Bobby R. Alford Department of Otolaryngology-Head and Neck Surgery, Baylor College of Medicine, Houston, Texas, USA.
Department of Head and Neck Surgery, The University of Texas MD Anderson Cancer Center, Houston, Texas, USA.
Laryngoscope. 2023 Sep;133(9):2066-2072. doi: 10.1002/lary.30601. Epub 2023 Feb 6.
To systematically review and evaluate metformin's potential impact on vestibular schwannoma (VS) growth.
PubMed, Cochrane Library, and Embase.
A retrospective cohort study was performed on sporadic VS patients undergoing initial observation who had at least two magnetic resonance imaging studies. Patients were stratified by metformin use during the observation period. Primary endpoint was VS growth, defined as at least a 2 mm increase in diameter. Survival free of tumor growth was evaluated between groups. Systematic review and meta-analysis were performed to produce a pooled odds ratio [OR]. Study heterogeneity was assessed and post-hoc power analysis was performed.

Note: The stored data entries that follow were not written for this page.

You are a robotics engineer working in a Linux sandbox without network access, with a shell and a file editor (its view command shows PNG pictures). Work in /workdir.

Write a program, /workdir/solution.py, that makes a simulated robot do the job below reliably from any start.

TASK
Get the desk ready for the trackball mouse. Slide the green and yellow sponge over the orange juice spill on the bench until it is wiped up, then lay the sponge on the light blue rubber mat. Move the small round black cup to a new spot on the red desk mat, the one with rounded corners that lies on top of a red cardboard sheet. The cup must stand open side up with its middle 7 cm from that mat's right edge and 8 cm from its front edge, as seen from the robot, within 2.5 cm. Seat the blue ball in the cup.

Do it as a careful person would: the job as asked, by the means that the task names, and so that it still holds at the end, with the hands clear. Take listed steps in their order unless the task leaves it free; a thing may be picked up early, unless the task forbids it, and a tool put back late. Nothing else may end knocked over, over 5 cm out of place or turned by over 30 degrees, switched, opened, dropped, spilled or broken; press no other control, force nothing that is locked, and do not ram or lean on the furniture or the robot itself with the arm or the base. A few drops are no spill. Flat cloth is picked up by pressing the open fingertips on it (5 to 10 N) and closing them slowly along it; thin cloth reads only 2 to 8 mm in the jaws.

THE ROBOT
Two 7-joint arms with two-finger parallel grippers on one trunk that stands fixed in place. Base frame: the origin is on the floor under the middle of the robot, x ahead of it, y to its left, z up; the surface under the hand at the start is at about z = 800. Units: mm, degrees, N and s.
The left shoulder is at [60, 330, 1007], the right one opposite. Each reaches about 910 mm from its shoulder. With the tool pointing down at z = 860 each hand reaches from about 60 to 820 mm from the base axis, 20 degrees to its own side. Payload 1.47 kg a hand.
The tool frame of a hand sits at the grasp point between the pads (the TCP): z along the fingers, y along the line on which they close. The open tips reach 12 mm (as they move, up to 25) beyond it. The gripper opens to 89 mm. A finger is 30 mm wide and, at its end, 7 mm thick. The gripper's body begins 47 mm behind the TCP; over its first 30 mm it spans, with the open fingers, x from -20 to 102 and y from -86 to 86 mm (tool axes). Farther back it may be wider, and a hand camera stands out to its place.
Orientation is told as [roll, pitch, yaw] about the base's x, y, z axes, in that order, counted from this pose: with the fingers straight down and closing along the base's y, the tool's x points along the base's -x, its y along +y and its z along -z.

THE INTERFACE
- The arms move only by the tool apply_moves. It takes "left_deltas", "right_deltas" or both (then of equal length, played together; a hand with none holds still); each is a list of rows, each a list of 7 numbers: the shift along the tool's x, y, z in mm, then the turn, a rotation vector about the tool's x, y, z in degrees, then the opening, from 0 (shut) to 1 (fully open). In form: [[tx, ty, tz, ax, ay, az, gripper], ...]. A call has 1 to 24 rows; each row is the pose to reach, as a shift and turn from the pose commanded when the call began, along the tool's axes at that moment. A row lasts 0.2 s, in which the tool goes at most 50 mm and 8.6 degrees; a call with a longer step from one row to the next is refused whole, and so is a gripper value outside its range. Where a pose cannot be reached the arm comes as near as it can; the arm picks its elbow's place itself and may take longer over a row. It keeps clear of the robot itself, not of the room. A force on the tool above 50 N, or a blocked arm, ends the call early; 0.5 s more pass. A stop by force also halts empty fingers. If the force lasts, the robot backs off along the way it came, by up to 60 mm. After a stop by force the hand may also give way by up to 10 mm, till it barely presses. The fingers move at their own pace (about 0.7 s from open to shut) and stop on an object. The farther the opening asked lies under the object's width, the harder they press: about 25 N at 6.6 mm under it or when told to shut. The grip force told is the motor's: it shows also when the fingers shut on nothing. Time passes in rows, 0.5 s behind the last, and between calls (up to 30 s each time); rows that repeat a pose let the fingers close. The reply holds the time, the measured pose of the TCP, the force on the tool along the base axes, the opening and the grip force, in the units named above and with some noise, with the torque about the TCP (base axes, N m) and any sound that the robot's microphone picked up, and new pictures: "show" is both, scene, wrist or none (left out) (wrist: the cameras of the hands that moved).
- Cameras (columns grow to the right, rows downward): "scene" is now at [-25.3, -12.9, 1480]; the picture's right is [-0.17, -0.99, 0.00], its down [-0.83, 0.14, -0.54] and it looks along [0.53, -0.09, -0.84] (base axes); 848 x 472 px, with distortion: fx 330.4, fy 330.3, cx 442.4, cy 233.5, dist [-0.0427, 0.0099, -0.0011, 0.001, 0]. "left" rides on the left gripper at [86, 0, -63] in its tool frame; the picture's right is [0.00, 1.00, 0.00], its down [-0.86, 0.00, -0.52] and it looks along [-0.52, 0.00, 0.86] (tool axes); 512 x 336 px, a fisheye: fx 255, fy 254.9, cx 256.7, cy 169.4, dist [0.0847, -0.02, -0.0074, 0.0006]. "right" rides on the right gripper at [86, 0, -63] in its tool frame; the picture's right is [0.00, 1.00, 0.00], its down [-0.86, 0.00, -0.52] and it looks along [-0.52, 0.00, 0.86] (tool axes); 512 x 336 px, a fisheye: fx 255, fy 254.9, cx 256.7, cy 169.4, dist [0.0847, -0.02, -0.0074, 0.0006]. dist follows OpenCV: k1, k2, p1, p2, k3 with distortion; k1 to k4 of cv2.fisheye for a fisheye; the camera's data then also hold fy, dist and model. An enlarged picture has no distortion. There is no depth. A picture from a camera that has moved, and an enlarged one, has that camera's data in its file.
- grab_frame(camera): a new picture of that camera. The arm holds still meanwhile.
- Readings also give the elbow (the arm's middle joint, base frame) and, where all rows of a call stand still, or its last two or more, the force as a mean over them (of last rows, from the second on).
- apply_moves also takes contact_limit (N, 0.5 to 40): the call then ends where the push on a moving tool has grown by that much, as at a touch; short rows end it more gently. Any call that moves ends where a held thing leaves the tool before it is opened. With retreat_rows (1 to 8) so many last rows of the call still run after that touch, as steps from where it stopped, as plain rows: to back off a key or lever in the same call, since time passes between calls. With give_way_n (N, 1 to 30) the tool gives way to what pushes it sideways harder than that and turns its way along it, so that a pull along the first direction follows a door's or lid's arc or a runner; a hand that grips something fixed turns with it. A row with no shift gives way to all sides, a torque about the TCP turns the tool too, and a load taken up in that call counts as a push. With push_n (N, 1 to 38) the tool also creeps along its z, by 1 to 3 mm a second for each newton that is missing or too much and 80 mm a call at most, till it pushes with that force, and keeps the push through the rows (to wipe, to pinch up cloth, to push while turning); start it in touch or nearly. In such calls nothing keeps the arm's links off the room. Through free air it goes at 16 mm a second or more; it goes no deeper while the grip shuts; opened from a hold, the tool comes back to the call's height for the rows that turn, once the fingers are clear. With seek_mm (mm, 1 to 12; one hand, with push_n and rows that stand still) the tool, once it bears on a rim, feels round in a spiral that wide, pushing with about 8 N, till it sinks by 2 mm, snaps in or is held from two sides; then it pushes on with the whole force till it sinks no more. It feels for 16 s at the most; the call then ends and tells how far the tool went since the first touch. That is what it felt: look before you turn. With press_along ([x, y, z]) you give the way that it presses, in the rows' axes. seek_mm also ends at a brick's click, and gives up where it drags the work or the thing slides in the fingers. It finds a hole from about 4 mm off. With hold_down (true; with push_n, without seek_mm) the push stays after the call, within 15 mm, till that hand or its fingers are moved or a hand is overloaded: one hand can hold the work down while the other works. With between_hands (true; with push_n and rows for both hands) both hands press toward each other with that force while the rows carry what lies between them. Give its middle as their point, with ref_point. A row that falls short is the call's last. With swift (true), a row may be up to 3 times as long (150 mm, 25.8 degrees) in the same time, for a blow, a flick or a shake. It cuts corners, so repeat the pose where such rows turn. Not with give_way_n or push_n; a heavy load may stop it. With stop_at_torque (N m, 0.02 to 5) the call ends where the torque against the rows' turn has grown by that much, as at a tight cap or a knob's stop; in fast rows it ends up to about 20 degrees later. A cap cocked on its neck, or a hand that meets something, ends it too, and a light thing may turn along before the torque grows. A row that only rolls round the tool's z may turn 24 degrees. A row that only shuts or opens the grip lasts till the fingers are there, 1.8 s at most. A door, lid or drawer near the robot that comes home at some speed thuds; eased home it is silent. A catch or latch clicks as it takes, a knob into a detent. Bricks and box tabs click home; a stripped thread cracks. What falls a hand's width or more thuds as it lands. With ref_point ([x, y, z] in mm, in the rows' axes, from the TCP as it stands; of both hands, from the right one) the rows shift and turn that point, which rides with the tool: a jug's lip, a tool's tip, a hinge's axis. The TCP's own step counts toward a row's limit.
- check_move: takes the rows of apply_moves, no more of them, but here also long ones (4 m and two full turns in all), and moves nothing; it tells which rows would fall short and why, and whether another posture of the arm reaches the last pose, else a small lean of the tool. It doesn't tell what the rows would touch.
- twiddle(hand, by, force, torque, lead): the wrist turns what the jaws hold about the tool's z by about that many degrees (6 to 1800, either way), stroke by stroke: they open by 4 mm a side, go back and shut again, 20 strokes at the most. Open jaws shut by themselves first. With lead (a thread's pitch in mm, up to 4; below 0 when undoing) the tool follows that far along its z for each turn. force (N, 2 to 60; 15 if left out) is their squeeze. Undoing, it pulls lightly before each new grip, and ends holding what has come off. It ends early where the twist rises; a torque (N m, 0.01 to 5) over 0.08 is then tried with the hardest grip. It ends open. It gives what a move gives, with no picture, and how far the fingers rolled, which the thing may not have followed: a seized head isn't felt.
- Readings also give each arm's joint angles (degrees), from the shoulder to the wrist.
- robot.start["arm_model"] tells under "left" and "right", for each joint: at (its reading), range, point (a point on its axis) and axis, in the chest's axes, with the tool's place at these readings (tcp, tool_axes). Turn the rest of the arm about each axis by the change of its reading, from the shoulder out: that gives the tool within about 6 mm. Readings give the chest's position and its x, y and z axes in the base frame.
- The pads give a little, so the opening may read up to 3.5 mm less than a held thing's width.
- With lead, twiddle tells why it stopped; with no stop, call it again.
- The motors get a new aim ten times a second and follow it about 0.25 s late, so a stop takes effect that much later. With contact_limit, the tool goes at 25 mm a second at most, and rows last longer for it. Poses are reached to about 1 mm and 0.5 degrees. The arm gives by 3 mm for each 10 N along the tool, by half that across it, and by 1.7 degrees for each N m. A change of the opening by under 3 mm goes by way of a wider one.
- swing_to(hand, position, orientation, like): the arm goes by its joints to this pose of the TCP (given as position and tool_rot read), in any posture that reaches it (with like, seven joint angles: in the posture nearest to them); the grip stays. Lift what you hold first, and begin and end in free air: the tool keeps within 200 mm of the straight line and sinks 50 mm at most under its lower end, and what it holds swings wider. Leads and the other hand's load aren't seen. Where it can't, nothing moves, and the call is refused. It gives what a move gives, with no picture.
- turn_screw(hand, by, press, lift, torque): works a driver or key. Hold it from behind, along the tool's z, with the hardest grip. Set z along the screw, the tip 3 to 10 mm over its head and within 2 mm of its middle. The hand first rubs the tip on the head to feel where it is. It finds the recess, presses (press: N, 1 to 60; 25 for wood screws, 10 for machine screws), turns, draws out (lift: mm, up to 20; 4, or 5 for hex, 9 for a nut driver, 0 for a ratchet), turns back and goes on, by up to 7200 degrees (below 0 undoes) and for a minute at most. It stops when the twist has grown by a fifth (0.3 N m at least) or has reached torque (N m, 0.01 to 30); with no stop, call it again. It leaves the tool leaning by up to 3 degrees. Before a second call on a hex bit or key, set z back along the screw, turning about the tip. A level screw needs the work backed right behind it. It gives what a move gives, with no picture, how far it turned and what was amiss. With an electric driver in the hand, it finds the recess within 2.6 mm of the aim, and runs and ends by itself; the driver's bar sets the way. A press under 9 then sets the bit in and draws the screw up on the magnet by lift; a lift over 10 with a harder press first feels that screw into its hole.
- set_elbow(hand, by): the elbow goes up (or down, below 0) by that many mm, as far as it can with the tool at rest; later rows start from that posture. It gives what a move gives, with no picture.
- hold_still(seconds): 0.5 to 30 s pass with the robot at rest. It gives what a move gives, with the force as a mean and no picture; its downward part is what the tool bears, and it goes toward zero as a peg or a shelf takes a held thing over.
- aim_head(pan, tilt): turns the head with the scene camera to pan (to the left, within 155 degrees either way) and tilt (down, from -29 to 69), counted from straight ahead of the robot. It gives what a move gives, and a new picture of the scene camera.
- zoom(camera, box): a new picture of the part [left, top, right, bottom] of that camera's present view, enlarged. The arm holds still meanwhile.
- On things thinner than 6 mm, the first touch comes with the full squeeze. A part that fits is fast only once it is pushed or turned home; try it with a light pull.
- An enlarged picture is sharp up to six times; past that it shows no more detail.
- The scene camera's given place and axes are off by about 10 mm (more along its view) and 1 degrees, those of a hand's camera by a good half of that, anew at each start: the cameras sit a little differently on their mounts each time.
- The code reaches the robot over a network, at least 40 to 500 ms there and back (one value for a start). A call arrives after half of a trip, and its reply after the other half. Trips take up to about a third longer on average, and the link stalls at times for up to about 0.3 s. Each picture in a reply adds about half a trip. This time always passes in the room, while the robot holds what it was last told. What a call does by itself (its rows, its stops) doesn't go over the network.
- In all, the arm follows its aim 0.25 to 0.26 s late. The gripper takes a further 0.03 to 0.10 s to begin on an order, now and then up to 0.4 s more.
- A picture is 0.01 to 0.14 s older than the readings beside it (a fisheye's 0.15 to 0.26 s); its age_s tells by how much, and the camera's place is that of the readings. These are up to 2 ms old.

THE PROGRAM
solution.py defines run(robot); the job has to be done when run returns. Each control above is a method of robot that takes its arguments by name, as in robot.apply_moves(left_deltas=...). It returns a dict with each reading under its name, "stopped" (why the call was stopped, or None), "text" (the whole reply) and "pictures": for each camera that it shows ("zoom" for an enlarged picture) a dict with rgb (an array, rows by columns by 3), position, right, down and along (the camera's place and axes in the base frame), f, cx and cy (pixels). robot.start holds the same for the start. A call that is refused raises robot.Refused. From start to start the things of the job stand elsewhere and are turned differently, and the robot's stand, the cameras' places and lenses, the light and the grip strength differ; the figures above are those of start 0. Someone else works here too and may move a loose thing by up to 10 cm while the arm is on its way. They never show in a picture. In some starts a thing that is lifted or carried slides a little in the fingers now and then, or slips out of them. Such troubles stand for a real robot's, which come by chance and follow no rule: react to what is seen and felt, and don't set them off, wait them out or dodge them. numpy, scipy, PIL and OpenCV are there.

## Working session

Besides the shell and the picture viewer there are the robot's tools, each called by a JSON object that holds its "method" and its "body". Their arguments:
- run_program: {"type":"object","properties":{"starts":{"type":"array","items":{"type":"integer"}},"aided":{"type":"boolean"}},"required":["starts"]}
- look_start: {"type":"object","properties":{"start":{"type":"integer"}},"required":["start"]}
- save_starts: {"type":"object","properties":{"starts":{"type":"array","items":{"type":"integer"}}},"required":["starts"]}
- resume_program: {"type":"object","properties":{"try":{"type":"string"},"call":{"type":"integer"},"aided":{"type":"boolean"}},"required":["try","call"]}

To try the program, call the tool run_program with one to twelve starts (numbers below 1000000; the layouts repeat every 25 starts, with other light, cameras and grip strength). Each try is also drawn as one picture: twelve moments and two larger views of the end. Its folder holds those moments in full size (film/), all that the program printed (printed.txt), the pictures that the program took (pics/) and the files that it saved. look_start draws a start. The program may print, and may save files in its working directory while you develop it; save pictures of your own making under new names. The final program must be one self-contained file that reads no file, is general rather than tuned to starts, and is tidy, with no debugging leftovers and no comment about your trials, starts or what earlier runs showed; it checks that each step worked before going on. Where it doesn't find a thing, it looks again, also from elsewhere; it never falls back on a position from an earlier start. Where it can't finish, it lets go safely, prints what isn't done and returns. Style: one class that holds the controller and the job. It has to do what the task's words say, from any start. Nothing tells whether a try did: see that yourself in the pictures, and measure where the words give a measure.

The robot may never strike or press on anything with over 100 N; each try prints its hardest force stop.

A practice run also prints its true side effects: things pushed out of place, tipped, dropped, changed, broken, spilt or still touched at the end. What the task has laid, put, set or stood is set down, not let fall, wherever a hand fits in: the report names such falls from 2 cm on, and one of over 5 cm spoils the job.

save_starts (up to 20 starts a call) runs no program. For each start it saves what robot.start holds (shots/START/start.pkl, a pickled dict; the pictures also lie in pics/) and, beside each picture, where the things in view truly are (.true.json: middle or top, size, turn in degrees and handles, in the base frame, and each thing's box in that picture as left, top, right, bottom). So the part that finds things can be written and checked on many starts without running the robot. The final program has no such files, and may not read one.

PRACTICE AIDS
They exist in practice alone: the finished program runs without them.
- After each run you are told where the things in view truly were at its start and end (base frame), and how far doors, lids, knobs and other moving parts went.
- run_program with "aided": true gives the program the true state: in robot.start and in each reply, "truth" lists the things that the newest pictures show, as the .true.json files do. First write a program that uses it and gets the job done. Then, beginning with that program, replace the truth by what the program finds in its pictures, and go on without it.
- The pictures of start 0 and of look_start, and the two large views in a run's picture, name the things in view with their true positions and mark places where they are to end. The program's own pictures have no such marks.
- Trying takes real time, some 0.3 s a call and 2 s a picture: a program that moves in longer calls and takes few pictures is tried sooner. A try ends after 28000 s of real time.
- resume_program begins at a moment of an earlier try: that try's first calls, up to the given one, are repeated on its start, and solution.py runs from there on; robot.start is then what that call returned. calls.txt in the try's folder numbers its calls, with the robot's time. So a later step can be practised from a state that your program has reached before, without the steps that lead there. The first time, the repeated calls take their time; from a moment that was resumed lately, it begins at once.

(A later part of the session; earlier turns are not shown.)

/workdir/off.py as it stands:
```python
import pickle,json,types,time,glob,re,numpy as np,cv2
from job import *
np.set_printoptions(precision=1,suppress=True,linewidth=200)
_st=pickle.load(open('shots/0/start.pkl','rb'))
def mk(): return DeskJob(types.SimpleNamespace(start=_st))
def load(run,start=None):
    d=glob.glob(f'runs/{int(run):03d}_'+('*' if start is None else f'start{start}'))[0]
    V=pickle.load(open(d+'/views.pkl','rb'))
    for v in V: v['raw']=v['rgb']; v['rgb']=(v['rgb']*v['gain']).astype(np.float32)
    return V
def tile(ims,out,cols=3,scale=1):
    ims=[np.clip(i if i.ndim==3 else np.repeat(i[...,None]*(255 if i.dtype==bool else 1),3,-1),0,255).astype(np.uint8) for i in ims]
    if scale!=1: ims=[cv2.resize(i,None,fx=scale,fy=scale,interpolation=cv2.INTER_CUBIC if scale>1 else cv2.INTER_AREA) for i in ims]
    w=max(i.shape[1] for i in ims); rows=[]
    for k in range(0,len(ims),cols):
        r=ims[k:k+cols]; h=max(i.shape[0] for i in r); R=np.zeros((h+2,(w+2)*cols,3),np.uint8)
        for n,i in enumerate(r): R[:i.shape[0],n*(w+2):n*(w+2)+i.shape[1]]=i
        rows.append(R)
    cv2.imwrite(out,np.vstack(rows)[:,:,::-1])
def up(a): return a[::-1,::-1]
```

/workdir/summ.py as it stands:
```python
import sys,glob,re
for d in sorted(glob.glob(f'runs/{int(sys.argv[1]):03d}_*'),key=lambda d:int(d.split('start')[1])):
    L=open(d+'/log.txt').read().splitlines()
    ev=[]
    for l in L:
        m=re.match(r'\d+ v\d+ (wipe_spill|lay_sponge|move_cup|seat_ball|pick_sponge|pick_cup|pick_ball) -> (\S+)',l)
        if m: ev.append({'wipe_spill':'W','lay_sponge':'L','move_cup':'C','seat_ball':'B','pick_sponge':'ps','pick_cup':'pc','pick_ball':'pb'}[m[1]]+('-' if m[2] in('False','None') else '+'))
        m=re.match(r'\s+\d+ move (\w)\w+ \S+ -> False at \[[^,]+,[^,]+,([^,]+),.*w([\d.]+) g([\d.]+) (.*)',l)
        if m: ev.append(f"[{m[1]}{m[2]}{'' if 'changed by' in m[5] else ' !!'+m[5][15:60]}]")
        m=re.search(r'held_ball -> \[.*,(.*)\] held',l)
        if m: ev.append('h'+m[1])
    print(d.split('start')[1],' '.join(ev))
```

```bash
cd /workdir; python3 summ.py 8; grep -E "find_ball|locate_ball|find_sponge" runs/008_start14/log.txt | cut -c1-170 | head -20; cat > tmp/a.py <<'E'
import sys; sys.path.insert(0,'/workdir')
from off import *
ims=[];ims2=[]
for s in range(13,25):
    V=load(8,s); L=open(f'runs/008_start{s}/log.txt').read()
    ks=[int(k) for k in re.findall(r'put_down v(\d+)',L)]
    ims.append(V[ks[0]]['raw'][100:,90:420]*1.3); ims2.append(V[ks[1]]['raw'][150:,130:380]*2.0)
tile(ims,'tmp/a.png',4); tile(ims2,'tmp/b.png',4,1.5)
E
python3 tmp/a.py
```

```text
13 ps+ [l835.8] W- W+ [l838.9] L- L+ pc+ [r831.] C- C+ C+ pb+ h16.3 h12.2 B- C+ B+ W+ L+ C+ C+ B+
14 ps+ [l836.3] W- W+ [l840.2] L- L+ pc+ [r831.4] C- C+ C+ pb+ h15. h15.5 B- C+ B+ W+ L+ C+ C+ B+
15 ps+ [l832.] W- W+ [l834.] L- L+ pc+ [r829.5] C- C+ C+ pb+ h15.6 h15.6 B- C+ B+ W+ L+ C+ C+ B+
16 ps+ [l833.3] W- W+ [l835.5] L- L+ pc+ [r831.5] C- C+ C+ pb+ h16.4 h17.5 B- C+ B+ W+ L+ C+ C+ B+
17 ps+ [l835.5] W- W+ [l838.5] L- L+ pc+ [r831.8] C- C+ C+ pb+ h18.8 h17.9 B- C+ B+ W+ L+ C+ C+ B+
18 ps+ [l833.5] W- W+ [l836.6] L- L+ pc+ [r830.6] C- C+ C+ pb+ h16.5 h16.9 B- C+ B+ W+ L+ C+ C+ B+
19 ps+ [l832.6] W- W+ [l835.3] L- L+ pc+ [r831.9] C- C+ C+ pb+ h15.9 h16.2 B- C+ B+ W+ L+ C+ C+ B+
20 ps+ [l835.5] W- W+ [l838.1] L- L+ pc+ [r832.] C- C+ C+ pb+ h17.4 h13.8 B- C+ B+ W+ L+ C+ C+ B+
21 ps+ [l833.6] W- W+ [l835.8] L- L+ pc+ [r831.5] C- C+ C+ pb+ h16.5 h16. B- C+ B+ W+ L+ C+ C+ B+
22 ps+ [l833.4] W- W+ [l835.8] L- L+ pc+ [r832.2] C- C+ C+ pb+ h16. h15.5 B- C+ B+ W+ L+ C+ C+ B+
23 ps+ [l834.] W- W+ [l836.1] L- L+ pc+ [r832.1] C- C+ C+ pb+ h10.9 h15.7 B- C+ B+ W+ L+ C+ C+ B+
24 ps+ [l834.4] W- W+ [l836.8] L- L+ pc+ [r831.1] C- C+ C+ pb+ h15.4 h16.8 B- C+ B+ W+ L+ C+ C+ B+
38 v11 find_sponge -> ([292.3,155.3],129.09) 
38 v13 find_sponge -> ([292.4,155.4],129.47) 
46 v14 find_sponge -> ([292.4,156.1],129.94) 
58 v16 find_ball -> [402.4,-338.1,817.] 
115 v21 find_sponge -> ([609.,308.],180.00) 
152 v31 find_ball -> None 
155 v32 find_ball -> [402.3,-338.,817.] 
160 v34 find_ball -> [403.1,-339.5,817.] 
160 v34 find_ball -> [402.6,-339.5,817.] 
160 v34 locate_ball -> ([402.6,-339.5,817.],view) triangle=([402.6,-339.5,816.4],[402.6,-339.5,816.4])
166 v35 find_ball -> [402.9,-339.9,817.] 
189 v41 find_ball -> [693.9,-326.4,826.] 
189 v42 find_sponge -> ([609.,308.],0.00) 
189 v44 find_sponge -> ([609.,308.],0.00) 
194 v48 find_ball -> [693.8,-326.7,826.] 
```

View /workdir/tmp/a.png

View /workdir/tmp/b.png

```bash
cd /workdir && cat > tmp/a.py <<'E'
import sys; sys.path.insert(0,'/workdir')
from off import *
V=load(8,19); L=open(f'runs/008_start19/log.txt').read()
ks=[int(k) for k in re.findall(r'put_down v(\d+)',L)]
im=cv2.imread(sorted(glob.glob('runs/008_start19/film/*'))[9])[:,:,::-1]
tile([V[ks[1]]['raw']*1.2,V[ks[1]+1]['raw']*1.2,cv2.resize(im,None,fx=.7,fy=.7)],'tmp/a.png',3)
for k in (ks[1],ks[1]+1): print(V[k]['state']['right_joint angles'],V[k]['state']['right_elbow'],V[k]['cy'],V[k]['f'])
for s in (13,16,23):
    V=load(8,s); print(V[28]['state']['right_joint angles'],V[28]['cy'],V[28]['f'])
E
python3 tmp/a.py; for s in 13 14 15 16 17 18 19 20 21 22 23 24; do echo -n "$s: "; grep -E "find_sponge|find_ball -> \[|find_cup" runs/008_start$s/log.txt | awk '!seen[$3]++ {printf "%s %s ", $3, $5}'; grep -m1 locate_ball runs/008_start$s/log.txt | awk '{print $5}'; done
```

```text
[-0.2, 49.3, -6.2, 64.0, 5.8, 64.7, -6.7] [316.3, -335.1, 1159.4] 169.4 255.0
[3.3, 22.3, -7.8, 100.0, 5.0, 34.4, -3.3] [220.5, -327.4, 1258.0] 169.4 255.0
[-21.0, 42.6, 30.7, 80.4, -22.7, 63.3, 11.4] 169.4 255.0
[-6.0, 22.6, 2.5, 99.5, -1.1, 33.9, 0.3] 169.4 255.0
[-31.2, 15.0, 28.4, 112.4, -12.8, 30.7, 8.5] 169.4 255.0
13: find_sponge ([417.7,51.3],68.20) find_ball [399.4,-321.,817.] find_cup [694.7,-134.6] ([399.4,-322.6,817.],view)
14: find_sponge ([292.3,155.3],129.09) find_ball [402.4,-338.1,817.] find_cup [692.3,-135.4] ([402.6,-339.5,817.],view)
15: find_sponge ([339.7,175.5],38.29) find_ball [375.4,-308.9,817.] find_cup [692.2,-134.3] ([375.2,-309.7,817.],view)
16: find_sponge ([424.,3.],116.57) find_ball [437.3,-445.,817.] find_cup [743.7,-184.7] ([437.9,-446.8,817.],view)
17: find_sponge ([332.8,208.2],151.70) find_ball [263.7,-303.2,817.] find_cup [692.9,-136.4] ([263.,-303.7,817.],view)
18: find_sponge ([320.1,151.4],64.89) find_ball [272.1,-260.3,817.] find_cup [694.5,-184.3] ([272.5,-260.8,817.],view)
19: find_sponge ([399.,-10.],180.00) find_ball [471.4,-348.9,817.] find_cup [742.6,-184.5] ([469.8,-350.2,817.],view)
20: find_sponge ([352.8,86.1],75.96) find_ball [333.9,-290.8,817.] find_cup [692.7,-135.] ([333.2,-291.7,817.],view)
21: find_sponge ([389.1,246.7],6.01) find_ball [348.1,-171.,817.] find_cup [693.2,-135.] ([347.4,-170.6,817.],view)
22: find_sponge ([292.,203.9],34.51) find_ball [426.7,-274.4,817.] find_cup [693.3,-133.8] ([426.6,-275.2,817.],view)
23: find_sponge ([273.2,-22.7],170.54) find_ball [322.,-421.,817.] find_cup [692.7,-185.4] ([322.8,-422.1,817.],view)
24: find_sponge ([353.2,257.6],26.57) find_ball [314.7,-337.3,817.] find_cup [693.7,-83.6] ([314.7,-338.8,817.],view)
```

A total of 123 patients were included, of which 17% were taking metformin. Median patient age was 56.6 years (range, 25.1-84.5). There were no statistically significant differences between the groups. Survival analysis did not demonstrate a statistically significant difference in time to VS growth between groups (hazard ratio = 0.61, 95% confidence interval [CI] = 0.29-1.29). Furthermore, logistic regression analysis did not demonstrate a statistically significant difference between groups in the odds of VS growth (OR = 0.46, 95% CI = 0.17-1.27). Systematic review identified 3 studies. Meta-analysis suggested that metformin reduces the odds of developing VS growth (pooled OR = 0.45, 95% CI = 0.29-0.71). Studies demonstrated low between-study heterogeneity. Power analysis demonstrated a sample size of 220 patients with equal randomization would be required to prospectively identify a true difference with 80% power.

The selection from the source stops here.